Prima delle conclusioni, sono state presentate tre opere segno nate dall’esperienza e dall’impegno della Caritas diocesana: il progetto O.A.S.I., gestito dalla Fondazione “Città Solidale”, impegnata in numerosi ambiti dell’accoglienza e dell’inclusione sociale; il Centro d’Accoglienza Sant’Antonio, che offre numerosi servizi a favore delle persone in situazione di grave marginalità; il Centro Oikos, che si occupa dello sviluppo umano integrale dei giovani, promuovendo percorsi di formazione, crescita e promozione giovanile in una prospettiva integrale.

Non solo servizi, ma espressioni vive di una comunità che si prende cura dei più fragili, segni concreti e visibili di una Chiesa che si fa prossima e responsabile.

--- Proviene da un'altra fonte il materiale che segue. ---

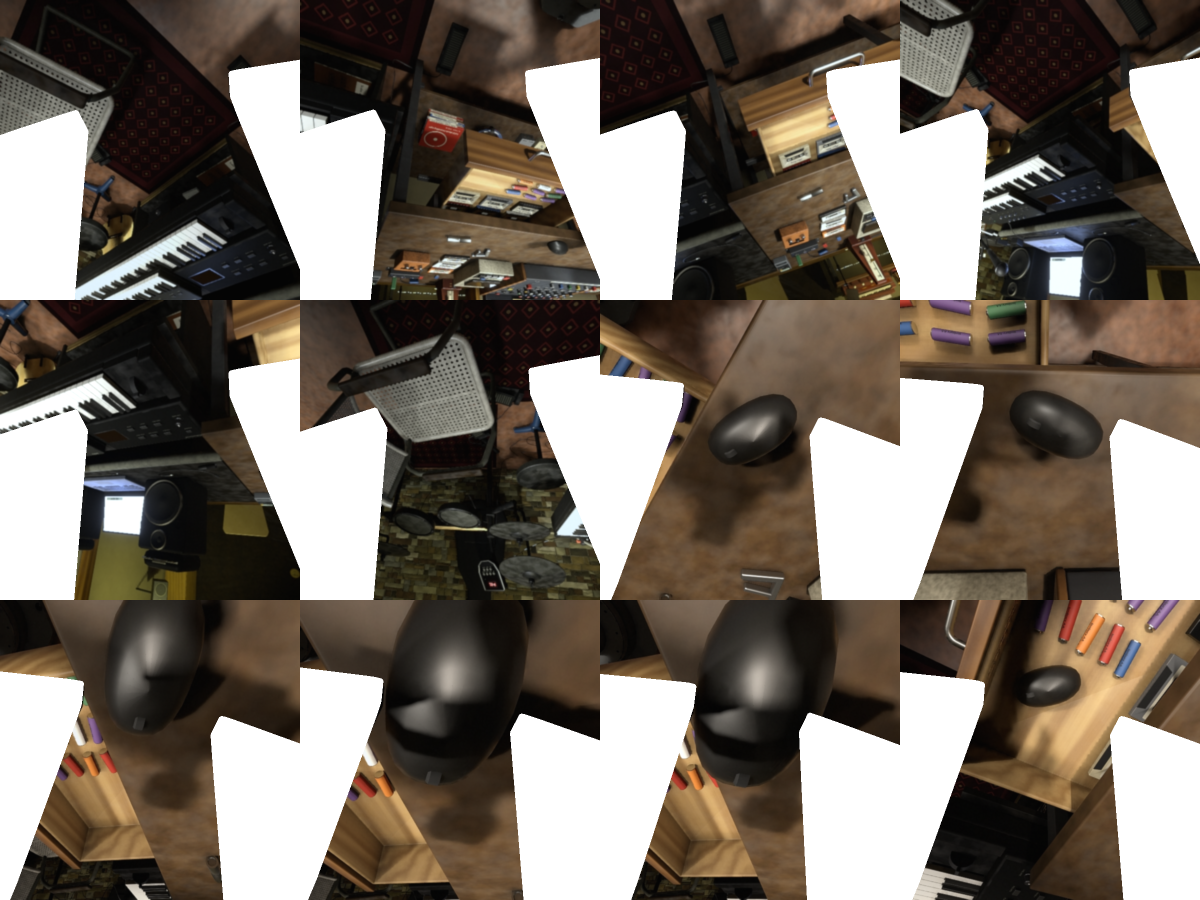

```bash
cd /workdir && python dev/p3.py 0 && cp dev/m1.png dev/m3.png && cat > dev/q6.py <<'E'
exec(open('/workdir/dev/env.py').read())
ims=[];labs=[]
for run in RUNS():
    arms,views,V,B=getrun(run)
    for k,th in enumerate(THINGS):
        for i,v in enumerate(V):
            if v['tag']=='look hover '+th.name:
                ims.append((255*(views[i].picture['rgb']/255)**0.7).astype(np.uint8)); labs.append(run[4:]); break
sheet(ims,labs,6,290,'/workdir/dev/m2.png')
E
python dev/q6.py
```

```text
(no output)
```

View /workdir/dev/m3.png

A concludere i lavori è stato l’Arcivescovo, che ha ribadito l’identità della Caritas come espressione della comunità cristiana tutta, non delegabile a pochi. Le opere di carità rappresentano un segno di una comunità cristiana e devono essere considerate come responsabilità condivisa. Ha sottolineato l’importanza di tenere insieme liturgia, catechesi e carità, come tre dimensioni essenziali e comunicanti della vita ecclesiale. Ha ribadito l’importanza del rapporto con le Istituzioni, alle quali non bisogna sostituirsi, ma la Caritas, anche – e soprattutto – attraverso le parrocchie, può fare da “osservatorio” per le necessità (da qui la necessità di istituire l’Osservatorio delle povertà e delle risorse). Ha rilanciato infine la necessità di fare rete, formarsi e camminare insieme, facendo del Convegno un appuntamento fisso per la diocesi.

La giornata si è conclusa con un pranzo condiviso nel refettorio del Seminario, dove i partecipanti hanno potuto continuare la conoscenza reciproca, lo scambio di esperienze e la fraternità vissuta. Un ulteriore segno di quella comunità concreta e accogliente che la Caritas si impegna ogni giorno a costruire.